Is Emacs all that useful on Windows where even the most basic Unix commands aren't available? Is M-x grep even available?

Or does Emacs require a Cygwin / Ubuntu Subsystem?

Emacs is very useful on Windows. There are different packages run the Unix command tools on Windows. M-x grep works just fine.
GnuWin32 complements emacs quite nicely. (It is an extensive set of natively built GNU utilities - no emulation is required.)
I have installed the ezwinports versions of grep and find on Windows 7 64-bit ( https://sourceforge.net/projects/ezwinports/files/grep-2.10-... and https://sourceforge.net/projects/ezwinports/files/findutils-... ). They work great.
The nox version works beautifully in the new ubuntu subsystem bash console. I've never tried using any of the graphical versions.
Any chance you were successful at building it from source in the Ubuntu subsystem? I got some weird errors related to maybe shared memory or something and gave up.
No, i just did sudo apt-get install emacs24-nox. I haven't had great luck with build tools. I broke the whole thing two or three times trying to install ghci.
Have you noticed it is impossibly slow to start up?
Depends, if you need OS interaction you'll need a posix-like subsystem indeed[1]. But first I write mostly lisp (ml, js and python) and I just can't live without paredit and second emacs extensibility is a drug to me now. Everytime I have to use anything else I feel crippled.

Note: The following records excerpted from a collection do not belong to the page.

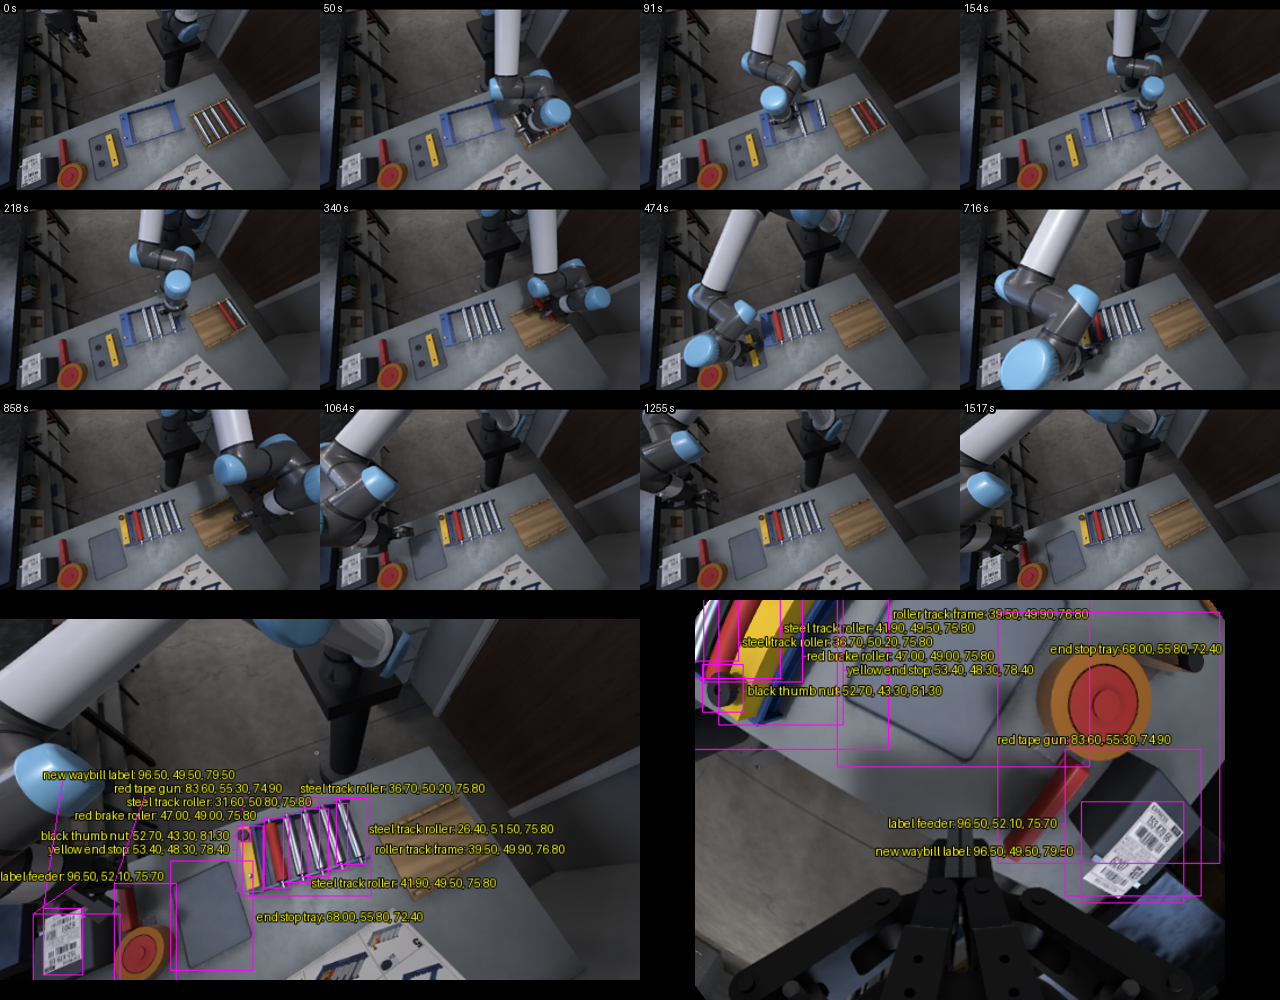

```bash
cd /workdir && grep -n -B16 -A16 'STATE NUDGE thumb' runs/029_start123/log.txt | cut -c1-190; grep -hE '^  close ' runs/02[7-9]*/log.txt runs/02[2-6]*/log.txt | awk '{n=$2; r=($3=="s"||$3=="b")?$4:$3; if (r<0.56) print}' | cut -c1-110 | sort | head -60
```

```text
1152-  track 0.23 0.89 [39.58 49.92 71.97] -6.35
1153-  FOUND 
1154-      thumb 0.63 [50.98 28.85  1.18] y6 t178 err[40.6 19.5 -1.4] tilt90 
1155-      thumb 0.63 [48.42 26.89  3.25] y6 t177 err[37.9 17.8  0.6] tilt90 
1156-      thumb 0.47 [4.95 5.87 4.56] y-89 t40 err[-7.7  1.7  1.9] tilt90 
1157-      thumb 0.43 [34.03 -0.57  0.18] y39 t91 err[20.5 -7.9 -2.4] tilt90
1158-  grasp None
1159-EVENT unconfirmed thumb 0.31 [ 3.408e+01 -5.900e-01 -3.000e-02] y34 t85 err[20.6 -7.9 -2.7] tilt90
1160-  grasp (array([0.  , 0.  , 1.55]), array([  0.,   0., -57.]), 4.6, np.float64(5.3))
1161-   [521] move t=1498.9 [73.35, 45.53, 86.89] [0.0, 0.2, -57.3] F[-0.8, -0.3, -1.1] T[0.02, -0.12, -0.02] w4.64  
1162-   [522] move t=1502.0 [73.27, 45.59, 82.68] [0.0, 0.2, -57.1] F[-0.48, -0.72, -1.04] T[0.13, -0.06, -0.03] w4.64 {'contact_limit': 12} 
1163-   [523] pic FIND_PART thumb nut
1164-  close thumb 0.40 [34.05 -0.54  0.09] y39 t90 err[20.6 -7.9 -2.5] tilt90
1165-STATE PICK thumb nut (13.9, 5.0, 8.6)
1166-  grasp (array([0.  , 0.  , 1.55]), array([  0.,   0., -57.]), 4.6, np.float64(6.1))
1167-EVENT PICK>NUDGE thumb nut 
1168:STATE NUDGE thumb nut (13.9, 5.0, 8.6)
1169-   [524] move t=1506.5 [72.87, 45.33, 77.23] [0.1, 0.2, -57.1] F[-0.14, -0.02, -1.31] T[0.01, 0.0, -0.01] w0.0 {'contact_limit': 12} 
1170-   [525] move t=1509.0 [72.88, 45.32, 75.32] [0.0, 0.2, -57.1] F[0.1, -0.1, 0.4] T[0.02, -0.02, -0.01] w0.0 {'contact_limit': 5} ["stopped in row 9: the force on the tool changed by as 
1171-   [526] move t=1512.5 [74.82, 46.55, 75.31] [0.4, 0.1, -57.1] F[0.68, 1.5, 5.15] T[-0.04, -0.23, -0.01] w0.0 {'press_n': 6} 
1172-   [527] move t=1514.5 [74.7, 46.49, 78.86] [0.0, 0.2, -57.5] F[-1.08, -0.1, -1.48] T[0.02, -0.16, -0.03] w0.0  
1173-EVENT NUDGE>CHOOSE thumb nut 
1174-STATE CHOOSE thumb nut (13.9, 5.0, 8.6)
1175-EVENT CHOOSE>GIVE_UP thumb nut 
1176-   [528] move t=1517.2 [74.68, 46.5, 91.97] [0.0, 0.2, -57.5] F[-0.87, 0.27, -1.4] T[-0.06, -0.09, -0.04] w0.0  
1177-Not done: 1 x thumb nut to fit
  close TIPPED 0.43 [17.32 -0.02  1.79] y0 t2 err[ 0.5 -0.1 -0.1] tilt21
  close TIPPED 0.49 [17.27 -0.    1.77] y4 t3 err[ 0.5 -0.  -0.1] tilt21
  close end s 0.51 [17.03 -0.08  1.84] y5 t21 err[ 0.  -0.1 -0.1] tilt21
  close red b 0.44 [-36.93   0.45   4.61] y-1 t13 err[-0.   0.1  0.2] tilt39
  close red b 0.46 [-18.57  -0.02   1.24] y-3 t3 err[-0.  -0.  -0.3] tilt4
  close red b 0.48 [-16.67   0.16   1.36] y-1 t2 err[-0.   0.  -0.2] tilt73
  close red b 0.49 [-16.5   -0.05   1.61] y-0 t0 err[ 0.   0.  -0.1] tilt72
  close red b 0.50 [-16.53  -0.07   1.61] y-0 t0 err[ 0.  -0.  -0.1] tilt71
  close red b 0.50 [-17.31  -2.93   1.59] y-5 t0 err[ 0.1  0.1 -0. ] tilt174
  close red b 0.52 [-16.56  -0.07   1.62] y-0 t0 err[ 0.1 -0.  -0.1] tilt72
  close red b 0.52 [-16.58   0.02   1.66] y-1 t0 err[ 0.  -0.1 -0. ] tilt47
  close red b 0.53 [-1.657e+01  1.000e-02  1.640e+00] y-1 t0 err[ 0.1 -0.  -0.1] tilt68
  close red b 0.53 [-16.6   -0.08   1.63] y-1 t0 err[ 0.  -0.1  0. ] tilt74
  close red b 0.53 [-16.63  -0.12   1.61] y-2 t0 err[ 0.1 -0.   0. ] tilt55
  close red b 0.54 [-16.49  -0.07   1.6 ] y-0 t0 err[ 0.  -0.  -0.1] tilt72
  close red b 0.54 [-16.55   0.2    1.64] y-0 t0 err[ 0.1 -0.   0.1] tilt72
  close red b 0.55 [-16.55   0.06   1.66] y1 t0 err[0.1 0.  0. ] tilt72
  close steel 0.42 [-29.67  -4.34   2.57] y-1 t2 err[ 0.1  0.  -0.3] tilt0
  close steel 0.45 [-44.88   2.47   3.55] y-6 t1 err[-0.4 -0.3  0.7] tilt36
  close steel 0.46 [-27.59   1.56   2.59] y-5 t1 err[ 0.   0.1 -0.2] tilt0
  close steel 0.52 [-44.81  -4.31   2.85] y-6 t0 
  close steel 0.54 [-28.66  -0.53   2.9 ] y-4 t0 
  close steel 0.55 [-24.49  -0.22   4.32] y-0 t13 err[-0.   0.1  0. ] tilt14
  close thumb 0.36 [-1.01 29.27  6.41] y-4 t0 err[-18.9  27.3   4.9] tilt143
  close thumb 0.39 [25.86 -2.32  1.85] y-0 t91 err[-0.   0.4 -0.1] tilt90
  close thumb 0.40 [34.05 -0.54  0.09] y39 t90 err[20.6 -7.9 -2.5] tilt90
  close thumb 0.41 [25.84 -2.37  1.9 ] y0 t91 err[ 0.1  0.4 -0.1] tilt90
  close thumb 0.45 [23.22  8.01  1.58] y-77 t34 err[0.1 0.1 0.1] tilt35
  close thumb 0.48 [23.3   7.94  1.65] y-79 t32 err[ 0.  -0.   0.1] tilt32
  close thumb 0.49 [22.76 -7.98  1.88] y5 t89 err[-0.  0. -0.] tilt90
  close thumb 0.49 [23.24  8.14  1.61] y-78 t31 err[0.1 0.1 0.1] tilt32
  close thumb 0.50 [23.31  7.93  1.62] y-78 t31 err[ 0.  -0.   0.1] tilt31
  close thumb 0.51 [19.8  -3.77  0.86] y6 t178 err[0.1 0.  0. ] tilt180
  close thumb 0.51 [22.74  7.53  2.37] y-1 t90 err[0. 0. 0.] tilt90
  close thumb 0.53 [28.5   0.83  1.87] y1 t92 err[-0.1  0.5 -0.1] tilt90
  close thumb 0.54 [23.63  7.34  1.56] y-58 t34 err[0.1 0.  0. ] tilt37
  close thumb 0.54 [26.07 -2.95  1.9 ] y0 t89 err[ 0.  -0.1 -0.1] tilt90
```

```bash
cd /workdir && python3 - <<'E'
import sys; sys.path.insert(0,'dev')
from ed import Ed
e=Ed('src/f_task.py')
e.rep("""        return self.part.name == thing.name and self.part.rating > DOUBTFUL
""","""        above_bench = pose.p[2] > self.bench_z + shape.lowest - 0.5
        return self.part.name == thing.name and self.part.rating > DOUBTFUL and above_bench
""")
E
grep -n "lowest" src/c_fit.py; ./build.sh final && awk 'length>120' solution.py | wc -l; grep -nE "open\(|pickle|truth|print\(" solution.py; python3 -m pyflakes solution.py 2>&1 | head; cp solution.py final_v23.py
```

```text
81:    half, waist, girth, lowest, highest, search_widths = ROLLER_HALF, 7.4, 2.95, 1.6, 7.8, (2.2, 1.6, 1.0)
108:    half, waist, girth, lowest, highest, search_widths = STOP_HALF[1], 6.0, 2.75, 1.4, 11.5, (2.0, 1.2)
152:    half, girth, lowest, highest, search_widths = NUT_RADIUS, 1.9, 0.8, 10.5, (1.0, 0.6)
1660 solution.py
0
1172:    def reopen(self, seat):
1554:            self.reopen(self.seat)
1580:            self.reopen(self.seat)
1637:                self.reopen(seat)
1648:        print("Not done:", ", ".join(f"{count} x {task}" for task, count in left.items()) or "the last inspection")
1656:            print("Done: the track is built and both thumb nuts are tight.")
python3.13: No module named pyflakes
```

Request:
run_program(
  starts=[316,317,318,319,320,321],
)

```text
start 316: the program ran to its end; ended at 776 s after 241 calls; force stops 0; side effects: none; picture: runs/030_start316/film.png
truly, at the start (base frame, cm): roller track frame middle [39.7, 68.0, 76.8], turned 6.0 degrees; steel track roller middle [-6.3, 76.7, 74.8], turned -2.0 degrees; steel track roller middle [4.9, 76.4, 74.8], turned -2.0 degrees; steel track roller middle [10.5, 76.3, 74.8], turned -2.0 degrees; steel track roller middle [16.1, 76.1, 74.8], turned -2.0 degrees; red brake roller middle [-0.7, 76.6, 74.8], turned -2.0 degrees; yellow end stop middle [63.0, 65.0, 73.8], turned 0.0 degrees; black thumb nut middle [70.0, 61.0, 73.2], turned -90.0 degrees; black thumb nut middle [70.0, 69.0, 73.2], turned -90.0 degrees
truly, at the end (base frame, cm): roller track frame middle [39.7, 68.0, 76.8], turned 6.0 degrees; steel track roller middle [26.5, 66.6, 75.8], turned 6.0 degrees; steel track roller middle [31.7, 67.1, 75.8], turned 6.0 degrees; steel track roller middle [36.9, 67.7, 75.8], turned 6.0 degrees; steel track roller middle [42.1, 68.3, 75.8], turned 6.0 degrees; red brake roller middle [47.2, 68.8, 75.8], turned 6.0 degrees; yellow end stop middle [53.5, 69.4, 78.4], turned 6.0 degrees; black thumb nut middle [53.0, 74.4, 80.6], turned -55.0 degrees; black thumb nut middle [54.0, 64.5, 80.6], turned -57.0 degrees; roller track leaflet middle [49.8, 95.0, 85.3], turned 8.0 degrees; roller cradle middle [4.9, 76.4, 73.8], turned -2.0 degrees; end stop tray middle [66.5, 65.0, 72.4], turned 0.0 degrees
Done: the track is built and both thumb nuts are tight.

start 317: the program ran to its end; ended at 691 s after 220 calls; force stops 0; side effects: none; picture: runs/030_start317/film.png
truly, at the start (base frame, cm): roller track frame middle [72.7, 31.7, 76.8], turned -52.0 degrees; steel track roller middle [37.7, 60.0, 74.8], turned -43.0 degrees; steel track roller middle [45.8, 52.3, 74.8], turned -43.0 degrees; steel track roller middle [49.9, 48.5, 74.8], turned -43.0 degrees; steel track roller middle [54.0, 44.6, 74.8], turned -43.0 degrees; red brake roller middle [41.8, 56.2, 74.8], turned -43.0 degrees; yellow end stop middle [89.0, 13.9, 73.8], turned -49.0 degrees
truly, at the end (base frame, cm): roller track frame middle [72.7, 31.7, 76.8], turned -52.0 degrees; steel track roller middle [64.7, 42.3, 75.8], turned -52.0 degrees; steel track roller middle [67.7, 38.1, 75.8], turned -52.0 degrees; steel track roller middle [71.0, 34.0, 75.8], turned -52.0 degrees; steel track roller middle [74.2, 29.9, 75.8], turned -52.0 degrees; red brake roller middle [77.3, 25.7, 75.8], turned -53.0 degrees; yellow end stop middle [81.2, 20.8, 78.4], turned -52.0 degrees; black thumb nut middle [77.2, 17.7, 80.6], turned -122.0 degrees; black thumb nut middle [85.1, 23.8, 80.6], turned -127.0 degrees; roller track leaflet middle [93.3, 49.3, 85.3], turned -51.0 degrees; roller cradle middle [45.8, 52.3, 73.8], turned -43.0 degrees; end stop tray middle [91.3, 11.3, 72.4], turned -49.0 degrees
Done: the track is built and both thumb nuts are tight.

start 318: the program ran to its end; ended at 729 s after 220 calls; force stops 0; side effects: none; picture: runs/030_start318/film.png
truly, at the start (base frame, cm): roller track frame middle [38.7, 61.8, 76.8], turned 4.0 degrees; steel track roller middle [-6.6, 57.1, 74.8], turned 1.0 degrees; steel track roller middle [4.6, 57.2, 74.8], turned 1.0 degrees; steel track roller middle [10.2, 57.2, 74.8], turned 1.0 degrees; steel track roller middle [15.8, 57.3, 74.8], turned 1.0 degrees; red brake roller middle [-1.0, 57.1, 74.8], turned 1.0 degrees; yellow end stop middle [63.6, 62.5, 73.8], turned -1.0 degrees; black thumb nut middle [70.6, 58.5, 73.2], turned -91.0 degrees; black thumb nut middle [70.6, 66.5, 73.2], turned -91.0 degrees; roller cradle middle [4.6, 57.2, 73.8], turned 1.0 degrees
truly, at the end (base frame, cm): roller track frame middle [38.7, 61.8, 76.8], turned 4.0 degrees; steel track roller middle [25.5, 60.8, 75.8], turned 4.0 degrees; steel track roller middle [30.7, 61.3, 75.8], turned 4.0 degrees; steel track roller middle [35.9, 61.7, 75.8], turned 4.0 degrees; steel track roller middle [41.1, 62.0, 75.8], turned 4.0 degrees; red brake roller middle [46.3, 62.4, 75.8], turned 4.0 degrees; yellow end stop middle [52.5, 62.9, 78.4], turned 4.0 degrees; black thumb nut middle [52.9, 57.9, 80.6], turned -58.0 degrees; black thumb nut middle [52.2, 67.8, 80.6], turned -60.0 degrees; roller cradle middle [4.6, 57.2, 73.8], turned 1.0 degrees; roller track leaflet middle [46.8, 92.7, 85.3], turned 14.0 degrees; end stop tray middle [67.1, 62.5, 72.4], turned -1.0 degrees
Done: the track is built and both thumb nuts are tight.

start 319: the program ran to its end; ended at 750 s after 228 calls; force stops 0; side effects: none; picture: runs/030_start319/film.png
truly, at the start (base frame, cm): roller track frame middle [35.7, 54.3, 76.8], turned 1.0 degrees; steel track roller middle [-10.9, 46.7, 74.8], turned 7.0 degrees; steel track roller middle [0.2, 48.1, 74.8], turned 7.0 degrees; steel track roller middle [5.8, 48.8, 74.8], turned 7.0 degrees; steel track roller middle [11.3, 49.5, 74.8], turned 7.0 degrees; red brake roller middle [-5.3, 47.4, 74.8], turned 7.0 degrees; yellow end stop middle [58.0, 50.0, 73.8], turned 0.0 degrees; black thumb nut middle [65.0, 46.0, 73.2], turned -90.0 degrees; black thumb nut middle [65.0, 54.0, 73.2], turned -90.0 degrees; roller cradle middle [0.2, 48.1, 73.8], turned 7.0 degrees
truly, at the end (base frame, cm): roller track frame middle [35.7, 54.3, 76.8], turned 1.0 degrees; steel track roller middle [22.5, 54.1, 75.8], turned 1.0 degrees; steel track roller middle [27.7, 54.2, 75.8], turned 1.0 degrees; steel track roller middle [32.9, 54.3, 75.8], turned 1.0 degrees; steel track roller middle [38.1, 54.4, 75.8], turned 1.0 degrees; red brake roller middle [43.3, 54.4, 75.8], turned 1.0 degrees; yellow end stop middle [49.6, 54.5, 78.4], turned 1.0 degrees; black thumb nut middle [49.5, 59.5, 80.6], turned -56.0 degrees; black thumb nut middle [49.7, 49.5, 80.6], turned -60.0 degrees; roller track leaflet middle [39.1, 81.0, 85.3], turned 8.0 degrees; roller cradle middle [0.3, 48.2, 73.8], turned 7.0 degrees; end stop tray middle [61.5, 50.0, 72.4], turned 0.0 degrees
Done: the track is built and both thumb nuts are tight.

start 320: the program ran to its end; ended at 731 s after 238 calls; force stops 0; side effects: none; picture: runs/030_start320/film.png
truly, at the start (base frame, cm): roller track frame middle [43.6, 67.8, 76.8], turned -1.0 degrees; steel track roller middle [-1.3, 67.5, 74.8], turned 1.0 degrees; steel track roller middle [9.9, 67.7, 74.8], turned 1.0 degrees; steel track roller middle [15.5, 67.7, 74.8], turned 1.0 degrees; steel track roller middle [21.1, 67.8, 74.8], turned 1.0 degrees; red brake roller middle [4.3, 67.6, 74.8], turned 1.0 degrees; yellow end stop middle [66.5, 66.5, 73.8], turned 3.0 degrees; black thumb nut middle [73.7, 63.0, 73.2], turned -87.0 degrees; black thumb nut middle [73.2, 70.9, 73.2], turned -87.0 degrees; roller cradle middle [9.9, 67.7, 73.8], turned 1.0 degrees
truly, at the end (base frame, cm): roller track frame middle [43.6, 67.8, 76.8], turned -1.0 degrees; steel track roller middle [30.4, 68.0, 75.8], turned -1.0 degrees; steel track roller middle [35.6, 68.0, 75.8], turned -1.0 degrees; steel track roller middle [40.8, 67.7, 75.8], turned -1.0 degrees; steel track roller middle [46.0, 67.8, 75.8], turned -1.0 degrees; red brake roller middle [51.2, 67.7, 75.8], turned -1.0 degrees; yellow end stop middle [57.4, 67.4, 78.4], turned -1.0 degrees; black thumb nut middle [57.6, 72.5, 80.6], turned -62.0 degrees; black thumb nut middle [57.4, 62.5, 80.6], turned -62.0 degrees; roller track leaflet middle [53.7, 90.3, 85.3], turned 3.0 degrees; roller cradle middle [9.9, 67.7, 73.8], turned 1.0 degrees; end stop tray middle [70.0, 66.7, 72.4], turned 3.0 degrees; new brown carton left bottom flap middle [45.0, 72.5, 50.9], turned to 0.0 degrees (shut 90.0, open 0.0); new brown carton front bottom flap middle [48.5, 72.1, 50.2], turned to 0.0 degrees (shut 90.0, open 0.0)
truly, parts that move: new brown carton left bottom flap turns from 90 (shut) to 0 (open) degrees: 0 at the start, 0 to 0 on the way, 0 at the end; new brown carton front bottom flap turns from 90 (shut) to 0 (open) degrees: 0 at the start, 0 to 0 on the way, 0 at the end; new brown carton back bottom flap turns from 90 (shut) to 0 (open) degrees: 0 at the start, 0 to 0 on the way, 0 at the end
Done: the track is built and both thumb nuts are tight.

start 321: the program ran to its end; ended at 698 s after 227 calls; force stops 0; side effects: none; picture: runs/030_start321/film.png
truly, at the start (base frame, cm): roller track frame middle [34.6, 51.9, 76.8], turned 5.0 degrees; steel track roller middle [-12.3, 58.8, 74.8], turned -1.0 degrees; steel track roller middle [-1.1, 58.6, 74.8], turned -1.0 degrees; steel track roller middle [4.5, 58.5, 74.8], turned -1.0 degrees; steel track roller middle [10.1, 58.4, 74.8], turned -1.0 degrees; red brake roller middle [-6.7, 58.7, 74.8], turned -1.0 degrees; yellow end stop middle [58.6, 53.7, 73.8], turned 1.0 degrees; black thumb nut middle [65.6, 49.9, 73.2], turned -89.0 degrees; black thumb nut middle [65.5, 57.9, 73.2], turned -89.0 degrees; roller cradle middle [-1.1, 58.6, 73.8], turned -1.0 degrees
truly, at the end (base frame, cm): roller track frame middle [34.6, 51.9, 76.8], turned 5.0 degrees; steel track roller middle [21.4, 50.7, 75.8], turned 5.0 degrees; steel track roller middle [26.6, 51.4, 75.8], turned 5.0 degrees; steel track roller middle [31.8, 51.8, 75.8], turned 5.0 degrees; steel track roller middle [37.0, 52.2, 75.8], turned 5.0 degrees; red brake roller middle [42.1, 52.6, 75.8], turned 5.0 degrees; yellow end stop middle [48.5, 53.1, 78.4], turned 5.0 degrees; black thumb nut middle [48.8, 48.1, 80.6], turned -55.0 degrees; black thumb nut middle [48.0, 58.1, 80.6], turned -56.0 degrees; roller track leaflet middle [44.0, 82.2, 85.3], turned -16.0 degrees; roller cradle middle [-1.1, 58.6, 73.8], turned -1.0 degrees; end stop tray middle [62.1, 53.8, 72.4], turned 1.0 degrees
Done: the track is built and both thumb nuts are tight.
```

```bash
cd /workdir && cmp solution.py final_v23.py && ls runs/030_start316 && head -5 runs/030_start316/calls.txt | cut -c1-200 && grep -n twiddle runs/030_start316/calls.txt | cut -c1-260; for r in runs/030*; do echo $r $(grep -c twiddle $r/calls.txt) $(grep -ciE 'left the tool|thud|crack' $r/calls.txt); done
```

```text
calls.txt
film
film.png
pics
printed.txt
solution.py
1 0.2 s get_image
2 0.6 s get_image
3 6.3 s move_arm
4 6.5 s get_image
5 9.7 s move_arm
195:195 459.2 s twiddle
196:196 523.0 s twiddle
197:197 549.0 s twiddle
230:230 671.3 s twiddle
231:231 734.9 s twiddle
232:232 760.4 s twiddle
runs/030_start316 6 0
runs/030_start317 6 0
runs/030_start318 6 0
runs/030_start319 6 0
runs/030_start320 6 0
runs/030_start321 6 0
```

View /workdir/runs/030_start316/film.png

[1] I installed msys2 which is less crufty than cygwin.

Msys2 by design restricts the available packages to those useful for compiling software for Windows. The emacs package is in their separate mingw repository, which means the produced binary is a Windows program and does not understand the posix environment at all (i.e. no /proc/, /dev/ etc).

Cygwin is an OS that runs on top of windows - all cygwin programs are windows programs but not all windows programs are cygwin programs. The emacs package for cygwin can fopen() /proc/ and /dev/, use the linux socket API, and in general follow the linux makefile more closely.

I'd say you are correct in thinking you need a few UNIX tools to make Emacs on Windows comfortable. But maybe it's fewer than you think. I just had to get grep, find, diff and now use Emacs on both Linux and Windows and feels almost the same.

In fact, that's part of what I love about Emacs: for the most part I don't have to worry about learning how to do stuff on Windows, I just do it in Emacs.

Do you know the difference between emacs-w64-25.1-Og.7z and emacs-w64-25.1-O2.7z. I'm guessing maybe one is a debug version and the other was build with -O2.
One has debugging symbols and the other was compiled with -O2 optimizations enabled.
gcc has a -Og option that performs all optimizations that don't interfere with debugging, so I'd guess that emacs..-Og is built using gcc's -Og option and emacs..-O2 is built using gcc with the -O2 option.